“G-Suite” is Changing to “Google Workspace”: What Does This Mean?

Oct 23, 2020 | Security | 0 comments

Google is rebranding “G-Suite” to “Google Workspace.” It’s about time. When Atlas became a G-Suite Reseller, we decided to call our offering a “Digital Workspace Solution.” It was G-Suite bundled with an optional backup solution. We’re glad Google listened to us.😃 What people really want is a workspace (that works together to accomplish tasks) not a suite (of different applications that do different things).

What does this mean for you? Well, for one, it will be easier to explain at sales presentations, cocktail parties, and networking events. It was always a non-starter to lead off a conversation with, “Do you use G-Suite?”

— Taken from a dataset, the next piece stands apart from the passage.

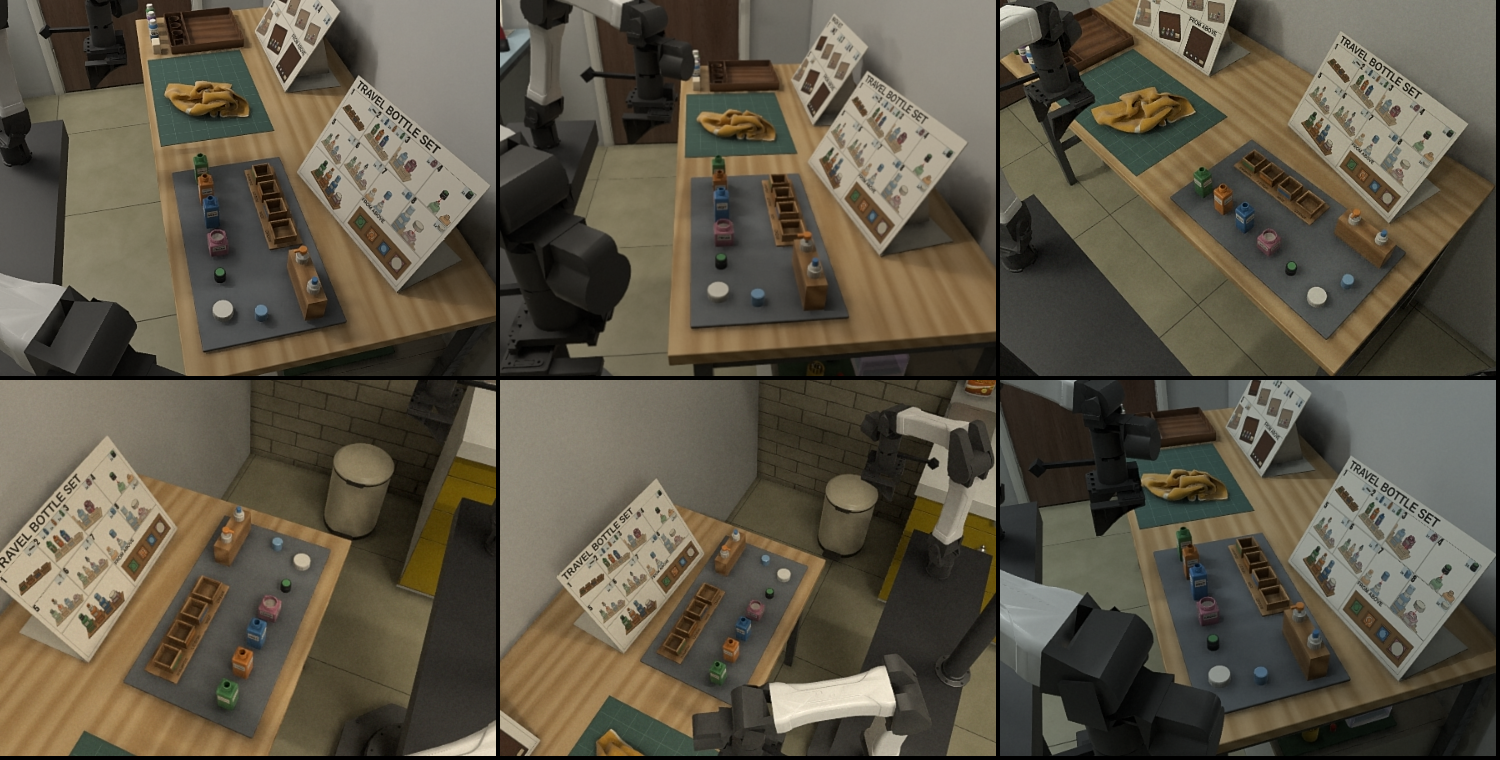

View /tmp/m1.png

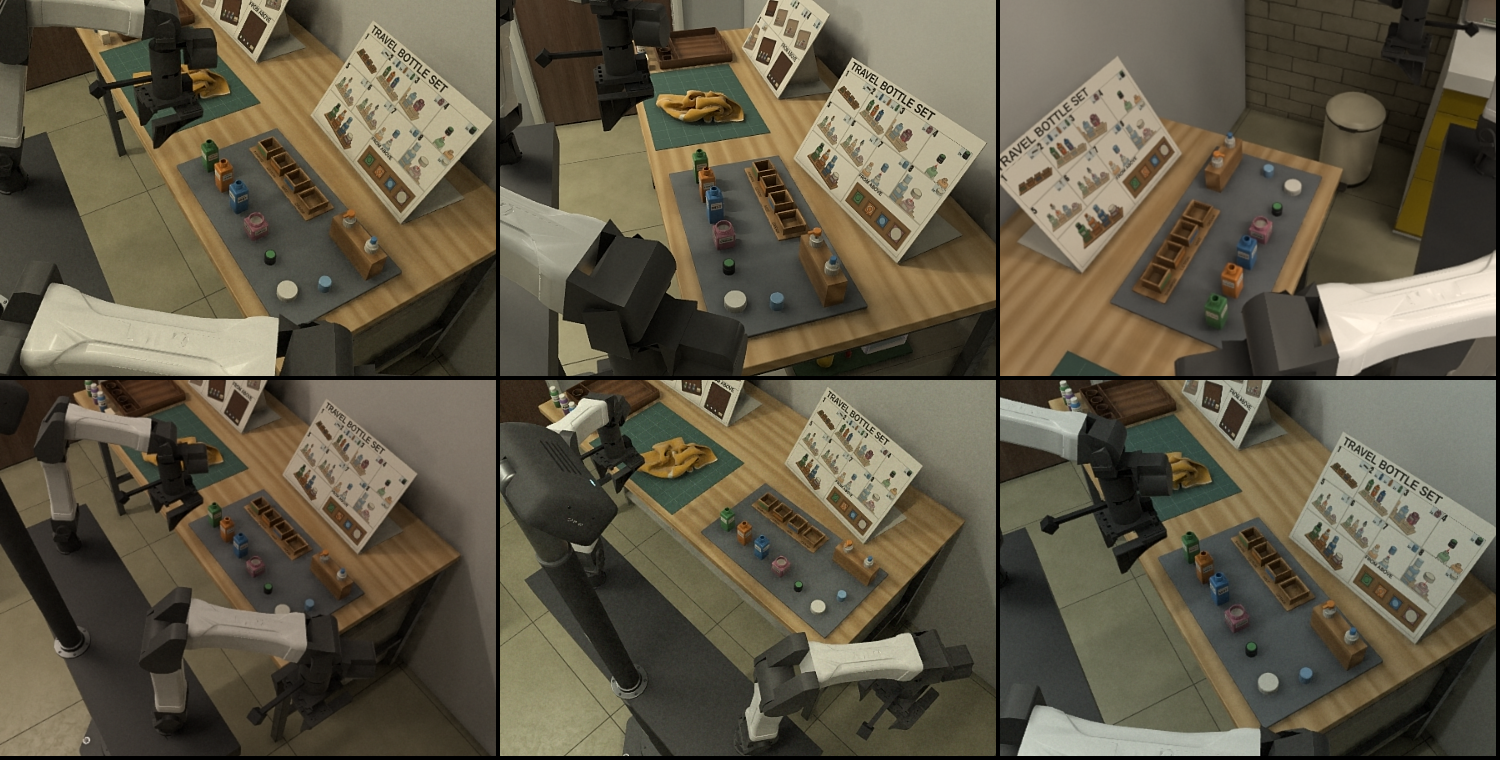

Main Differences with Google Workspace

Here are other key differences that will be part of the new offering:

  1. Tiers will be renamed and an additional tier added: “Basic” becomes “Business Starter.” “Business” becomes “Business Standard.” What was “Enterprise” is now called “Business Plus”. A new “Enterprise” tier has been added as a more concierge service with enhanced security, retention, video conferencing, and regionalization for companies with global reach or special needs. Atlas will offer “Business Standard” as our default customer tier.
  2. Google Meet and storage are enhanced. For Business Standard, Google Meet will now support 150 concurrent video participants (up from 50) and allow video recording of sessions/meetings. Recordings will be stored in Drive. Previously this was only available at the Enterprise tier. Business Standard users are now allocated 2TB per user of combined storage. Previously this was 1TB although larger businesses had unlimited storage. That unlimited storage is now gone although 2TB is still a lot of storage.
  3. Google Vault is no longer offered for Business Standard users. Vault is only available to Business Plus users and higher. But not to worry, Atlas’ DWS with Backup can fill this gap and at a lower cost than moving to Business Plus.
  4. Google Currents might be useful for some businesses. It replaces the old Google+ but is not intended as an intra-organization social-networking tool for team building and productivity. Each employee has their own Currents page and can participate in streams, post to each other’s pages, and things like that. It’s kind of like that site that Mark Zuckerberg built, only it’s not for world-wide consumption.
  5. 2 Factor Authentication (2FA) is now standard. If you log in from a new computer, endpoint, or browser, you will need to authenticate yourself with your username and password and a second method such as a code sent to your cell phone (or an Authenticator code).
  6. Better integration across appsYou may have noticed this already is you looked at Gmail on your phone and noticed a Google Meet icon at the bottom of the screen.
  7. Better group management using “Rooms“. Rooms is a conceptual grouping of people sharing a common team, task, project, or responsibility. People can be added or removed from rooms at any time. The same group can also share more than 1 room (for example, the team is working on 2 projects). For larger organizations, they are so much easier to manage than “Groups” (although groups still exist and are supported).